Антиакадемический габитус Кузьминского вписывается в его вполне сознательную провокационную роль авангардиста и бунтаря. Его провокации чаще всего одновременно и литературные, и мальчишеские, – как в случае частых выпадов в сторону А. А. Ахматовой и ее поклонников и поклонниц. Однако анти-академическая полемика остается одной из констант его публичного поведения: в своих комментариях в АГЛ Кузьминский постоянно нападает напрямую как на отдельных ученых (и советских, и американских), так и на академический подход вообще.
Цитата, использованная в названии этой статьи, – «профессоров, полагаю, надо вешать» – появляется в предисловии к подборке стихов И. В. Долиняка в томе 5А АГЛ. Кузьминский оправдывает включение в антологию малоизвестного Долиняка, цитируя В. Б. Шкловского (который, в свою очередь, ссылается на своего учителя С. А. Венгерова): «Венгеров <…> понимал, что литература делается многими, это общий труд, и неизвестно еще, кто возглавит эпоху. Поэтому надо изучать и еще не прославленных, и даже забытых». Но, продолжает Кузьминский, «не Венгеров заведует кафедрами славистики в Америке, и не он рецензирует книги» [АГЛ 5А: 518]. Упрек Кузьминского адресован тем «академикам», которые считают, что его подход или даже кредо – никого не забывать, всех включать – неправильный и «ненаучный»:
По мнению профессора (и – по факту публикаций – поэта) г-на Ю. П. Иваска, в составляемом мною томе ленинградских поэтов конца 50-х – начала 60-х гг., из примерно 40 представляемых – надлежит оставить двоих: Бродского (со скрежетом зубовным) и Бобышева.
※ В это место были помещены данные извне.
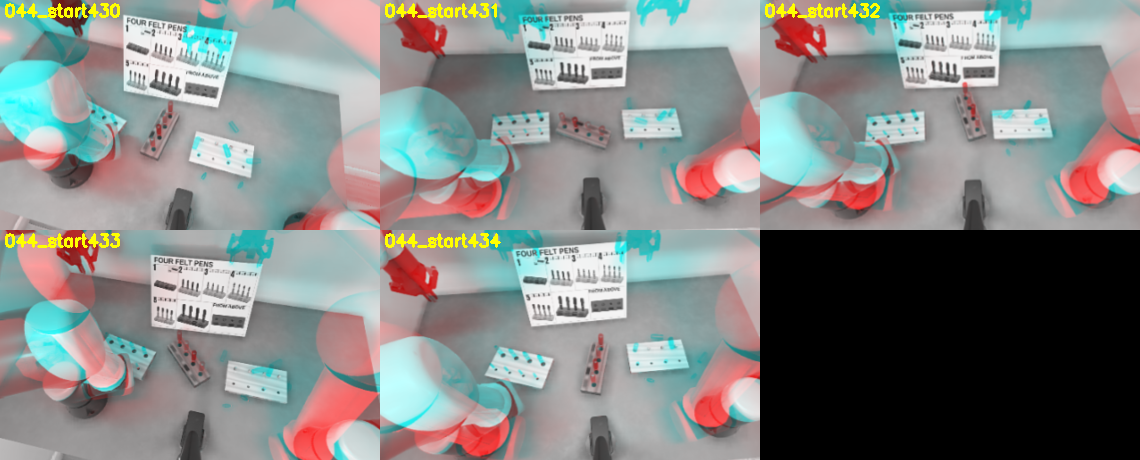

Меня – надо понимать – «не надлежит».
По мнению советского «полуподпольного» литературоведа Гарика Левинтона (из компании помянутых Бродского-Бобышева), «поэтов не может быть больше 10-ти, сравним это даже с плодотворным началом века».
В книге «Поэты Пушкинской поры», изд-во «Московский рабочий», 1981 – наличествует 7 имен. Рабочим более не требуется. Нет Нелединского-Мелецкого, Кострова и графа Хвостова – ну так что ж в том? Они поэтами, надо понимать, не были [Там же].
Кузьминского сильно раздражает такая элитарная «история генералов» – способ построения канона, который не признает больше десяти поэтов (заметим, что автор здесь не различает советские академические издания, американских ученых и «полуподпольных» литературоведов). Помимо справедливого раздражения на положение вещей, Кузьминский отстаивает и собственную способность функционировать как объективный поэтический барометр, непредвзятость которого, по его мнению, превосходит пресловутый «академический объективизм». В определенном смысле, учитывая полистилистику антологических проектов Кузьминского, его действительно можно считать непредвзятым. Так, несмотря на явные эстетические расхождения Долиняка с Кузьминским, последний пишет, что стихи Долиняка вызывают в памяти классический Петербург в «застегнутом воротничке и вицмундире» – образ сам по себе глубоко поэтический и полный значения даже для такого «поэтического хулигана», как Кузьминский:
Хвалить мне приходится то, что я старательно – годы уже – убиваю в себе, находя это – гм – «сентиментальным». Перечитывая Ремарка… 20 лет спустя – зверел и плевался: и чем он мне дался, в юности моей? И не моей – а «нашей». Моей и Игоря Долиняка. Скромность – которой всегда я чуждался, предпочитая быть шутом. А Игорь не шутит, не до шуток ему.
Чистые у него стихи. СТИХИ. Вот и всё, что я хотел сказать.
И в финале своей преамбулы Кузьминский возвращается к тем критикам, чье неодобрение к его проекту имплицитно исключает таких поэтов, как Долиняк: «А профессоров, полагаю – надо вешать. За паразитизм. И импотенцию. Но это уже – тема другой статьи…» [Тамже].